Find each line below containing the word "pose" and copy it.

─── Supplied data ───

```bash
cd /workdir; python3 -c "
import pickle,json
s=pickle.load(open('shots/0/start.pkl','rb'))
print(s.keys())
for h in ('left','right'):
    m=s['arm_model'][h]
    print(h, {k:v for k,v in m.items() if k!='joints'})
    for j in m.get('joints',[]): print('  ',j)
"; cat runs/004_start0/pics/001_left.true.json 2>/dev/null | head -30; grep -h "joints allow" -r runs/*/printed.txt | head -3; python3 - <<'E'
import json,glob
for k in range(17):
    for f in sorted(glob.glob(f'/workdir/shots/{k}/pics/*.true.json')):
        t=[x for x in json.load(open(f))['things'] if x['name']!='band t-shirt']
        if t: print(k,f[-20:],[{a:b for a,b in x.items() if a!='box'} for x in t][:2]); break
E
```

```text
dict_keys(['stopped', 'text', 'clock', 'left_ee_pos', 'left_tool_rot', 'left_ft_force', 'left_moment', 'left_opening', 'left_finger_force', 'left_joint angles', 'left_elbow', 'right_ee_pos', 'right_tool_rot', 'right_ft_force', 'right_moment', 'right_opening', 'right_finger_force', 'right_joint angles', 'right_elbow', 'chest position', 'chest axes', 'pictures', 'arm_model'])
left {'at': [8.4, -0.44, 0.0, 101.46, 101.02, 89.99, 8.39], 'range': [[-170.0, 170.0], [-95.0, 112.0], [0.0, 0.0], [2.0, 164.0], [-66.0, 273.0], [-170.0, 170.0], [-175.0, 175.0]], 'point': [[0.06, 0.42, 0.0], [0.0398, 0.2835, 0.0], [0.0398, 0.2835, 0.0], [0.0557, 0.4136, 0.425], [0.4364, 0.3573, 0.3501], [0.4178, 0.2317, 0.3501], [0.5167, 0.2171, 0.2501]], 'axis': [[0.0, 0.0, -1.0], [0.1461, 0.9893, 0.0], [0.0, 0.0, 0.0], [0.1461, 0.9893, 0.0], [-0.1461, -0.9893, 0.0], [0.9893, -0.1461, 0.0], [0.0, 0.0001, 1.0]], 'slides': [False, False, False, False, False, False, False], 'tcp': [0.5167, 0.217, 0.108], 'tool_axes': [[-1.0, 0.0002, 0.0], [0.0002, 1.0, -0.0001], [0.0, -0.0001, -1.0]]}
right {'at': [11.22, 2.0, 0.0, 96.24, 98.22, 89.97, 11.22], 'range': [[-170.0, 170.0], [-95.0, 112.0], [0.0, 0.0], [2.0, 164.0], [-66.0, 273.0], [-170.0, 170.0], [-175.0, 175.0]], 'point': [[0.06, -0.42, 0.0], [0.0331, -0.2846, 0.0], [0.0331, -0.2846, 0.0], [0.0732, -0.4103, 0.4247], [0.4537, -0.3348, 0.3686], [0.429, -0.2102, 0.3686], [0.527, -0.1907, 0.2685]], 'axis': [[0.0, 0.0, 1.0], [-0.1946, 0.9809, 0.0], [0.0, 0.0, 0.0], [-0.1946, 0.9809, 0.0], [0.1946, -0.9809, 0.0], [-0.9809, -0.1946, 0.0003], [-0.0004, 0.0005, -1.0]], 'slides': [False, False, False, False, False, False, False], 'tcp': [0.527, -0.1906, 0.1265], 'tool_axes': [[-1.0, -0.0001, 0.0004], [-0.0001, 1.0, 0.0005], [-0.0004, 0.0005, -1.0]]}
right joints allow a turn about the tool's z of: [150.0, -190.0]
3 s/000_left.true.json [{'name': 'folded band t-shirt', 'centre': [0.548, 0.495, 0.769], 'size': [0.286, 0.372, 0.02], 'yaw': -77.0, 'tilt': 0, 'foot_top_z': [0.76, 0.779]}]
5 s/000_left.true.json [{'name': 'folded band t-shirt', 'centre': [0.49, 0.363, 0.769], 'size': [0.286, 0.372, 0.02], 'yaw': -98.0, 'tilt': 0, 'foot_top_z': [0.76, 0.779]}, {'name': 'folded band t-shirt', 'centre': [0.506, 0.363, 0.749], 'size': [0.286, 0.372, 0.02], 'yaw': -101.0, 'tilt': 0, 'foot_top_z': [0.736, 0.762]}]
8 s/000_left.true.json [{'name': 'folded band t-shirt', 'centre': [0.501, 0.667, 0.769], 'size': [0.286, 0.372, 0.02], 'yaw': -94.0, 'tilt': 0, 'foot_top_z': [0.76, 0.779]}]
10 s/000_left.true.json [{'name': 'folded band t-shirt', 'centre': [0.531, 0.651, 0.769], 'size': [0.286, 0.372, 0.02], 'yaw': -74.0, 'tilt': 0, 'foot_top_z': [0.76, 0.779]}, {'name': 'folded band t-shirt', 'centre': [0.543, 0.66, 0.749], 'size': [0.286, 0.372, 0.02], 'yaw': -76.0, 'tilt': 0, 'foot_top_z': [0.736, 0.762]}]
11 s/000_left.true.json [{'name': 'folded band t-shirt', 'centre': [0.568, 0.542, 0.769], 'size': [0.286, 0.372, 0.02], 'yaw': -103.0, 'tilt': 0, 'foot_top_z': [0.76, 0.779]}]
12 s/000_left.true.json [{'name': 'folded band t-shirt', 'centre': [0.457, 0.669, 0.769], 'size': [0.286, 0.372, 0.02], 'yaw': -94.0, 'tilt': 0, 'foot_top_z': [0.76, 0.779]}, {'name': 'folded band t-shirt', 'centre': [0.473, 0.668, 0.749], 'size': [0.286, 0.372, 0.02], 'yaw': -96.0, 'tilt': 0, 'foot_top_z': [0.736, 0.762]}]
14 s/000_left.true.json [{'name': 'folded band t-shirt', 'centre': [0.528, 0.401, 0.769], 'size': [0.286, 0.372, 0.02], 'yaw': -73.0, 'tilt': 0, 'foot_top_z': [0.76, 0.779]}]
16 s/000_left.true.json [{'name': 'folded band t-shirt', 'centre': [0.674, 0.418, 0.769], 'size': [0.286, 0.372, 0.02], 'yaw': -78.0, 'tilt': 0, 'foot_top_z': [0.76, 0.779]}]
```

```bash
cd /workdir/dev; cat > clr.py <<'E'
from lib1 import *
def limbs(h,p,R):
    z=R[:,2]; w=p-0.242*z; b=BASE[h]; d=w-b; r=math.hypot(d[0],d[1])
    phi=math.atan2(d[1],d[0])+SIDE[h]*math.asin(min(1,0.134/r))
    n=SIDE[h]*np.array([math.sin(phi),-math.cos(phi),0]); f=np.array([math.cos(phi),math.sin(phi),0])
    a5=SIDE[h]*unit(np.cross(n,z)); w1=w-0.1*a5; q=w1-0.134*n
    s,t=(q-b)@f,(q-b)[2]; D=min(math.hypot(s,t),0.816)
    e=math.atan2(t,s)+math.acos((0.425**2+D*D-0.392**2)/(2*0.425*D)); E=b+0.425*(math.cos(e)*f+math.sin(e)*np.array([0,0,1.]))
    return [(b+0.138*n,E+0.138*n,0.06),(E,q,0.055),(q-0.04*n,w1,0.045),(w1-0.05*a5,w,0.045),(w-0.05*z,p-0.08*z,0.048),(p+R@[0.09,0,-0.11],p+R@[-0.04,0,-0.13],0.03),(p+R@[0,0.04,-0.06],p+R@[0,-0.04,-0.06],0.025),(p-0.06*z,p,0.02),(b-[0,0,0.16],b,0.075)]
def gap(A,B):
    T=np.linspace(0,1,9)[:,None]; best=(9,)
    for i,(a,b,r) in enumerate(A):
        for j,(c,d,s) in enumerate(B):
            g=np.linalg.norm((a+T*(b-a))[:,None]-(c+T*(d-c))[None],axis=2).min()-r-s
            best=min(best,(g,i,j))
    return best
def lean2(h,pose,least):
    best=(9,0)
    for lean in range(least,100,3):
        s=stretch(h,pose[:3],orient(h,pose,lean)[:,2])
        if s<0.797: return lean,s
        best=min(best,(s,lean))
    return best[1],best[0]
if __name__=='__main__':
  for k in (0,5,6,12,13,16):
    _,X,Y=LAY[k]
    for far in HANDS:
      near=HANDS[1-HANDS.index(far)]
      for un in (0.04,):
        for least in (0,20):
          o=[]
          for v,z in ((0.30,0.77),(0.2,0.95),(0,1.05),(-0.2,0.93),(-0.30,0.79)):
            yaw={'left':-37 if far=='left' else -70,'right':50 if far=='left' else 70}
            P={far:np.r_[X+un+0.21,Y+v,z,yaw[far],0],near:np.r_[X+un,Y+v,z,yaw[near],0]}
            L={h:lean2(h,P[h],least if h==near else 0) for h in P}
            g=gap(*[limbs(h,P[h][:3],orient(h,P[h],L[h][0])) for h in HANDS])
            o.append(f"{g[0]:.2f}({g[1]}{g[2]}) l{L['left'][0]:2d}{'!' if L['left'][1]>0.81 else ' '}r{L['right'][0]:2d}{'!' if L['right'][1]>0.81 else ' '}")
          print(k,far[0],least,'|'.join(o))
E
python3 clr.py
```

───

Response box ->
def lean2(h,pose,least):
        s=stretch(h,pose[:3],orient(h,pose,lean)[:,2])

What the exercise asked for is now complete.